Permitees have seven days after receiving a notice from the city to discourage the sea lions. “Once it was 30 days, but that was too long: Sea lions would just keep people up for 30 days,” Miller said.

When too many sea lions gather in one place, it can get loud and smelly, and there can be expensive damage. They make a lot of noise; they compete for space, often barking at one another; they can jump very far out of the water; they can damage swimsteps; and they leave behind a dark oily substance that is hard to get out of your boat’s gelcoat, Miller noted.

“They’ve been known to sink a few boats in years past, (but) these were mostly derelict boats,” Miller added,

If sea lion troubles get too severe, the city brings in the big guns — hiring contract workers to spray the mammals away with water cannons.

“A few years ago, we were going out on the order of 30 to 45 nights a season,” Miller said. “Generally, in those years, we would be going out in August, September and October. This year and last year, we haven’t had to go out at all — so they’re better guests this year.

“I don’t know if I’m qualified to say there’s been a decrease in the population” of sea lions in the harbor, Miller said, “but logically, one would assume there might be, because we haven’t been seeing them.”

Indeed, many sea lion pups did not survive this year.

“One year of losing that many pups probably won’t affect the sea lion population, but multiple times (years of high pup mortality rates) will,” Matassa said.

It isn’t just sea lions that have been dying. Matassa has witnessed an increase in the number of unusual mortality events for a lot of animals.

The National Oceanic and Atmospheric Administration’s website shows that in the last five years, there have been unusual mortality events for walrus, sea lions, cetaceans, pinnipeds, large whales and harbor porpoises on the West Coast. “That tells me something’s going on with the environment,” Matassa said. “How that’s going to affect these (local) animals? We don’t know.”

Where they lack answers, the PMMC will be holding active surveys, going out on boats to find tagged sea lions, to conduct regular analysis within Orange County waters.

“We’ve re-sighted animals that have been in our rehab center six to seven years ago,” Matassa said. “We want to know how are animals are doing after rehab.

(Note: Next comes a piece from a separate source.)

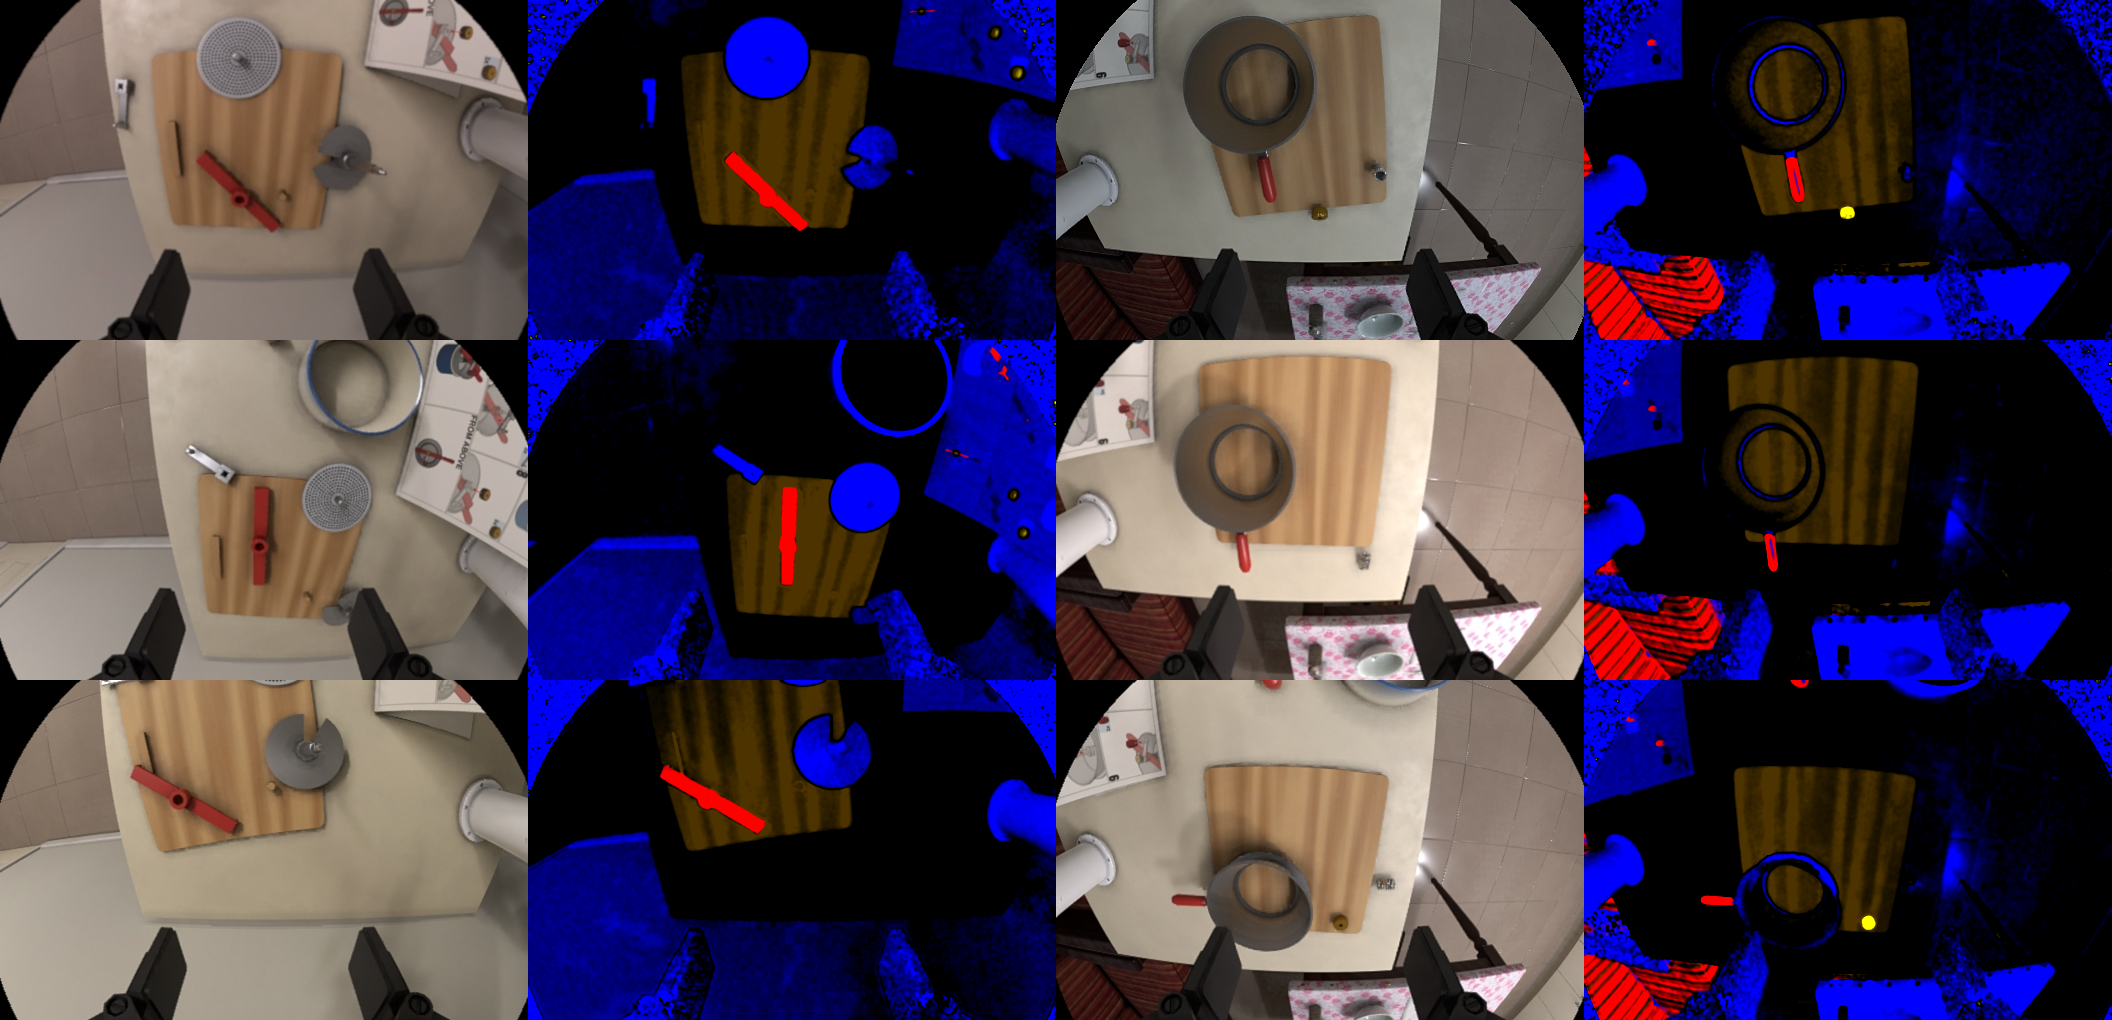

“We’re going to go out on a boat and look for our tagged animals — during the summer, winter and fall — and find out how many animals out there are entangled, and how many have flipper tags,” he said.

Along with its own active surveys, PMMC is developing a website where they and other organizations can add data about surrounding mammals.

“We’re going to use satellites to follow tagged animals — how far they’re diving, duration of dives and things of that nature,” Matassa noted. The website, tentatively called West Coast Marine Animal Identification, which will be mirrored off Woods Hole Oceanographic Institution’s Marine Animal Identification Network, will work hand in hand with another program that PMMC is developing: the Citizens for Science program.

“We’re going to go out and educate; hand out brochures; talk to specialized groups, like paddleboarders, boat shops, anybody who uses the water; and we’re going to teach them how to photograph and chart tagged animals,” Matassa explained. Citizens will be able to use the animal identification website to upload photos, share statistics on animals they have spotted, and note the location where they were found.

While the PMMC appreciates boaters’ help in spotting and noting locations of tagged sea lions, Matassa warned water users to use caution around the marine mammals. “People have to realize that these are wild animals. They do bite, and they’re quick — they’re catching fish with just their mouth,” he said.

Matassa said he hopes to start the programs in early 2014 — and PMMC is currently waiting for permits to go out and do active surveys.

“The sooner we can understand what’s happening with these animals, the better for us,” Matassa said. “We need to understand that these animals are giving us a great example of what’s happening in the environment, because they are very high on the food chain.”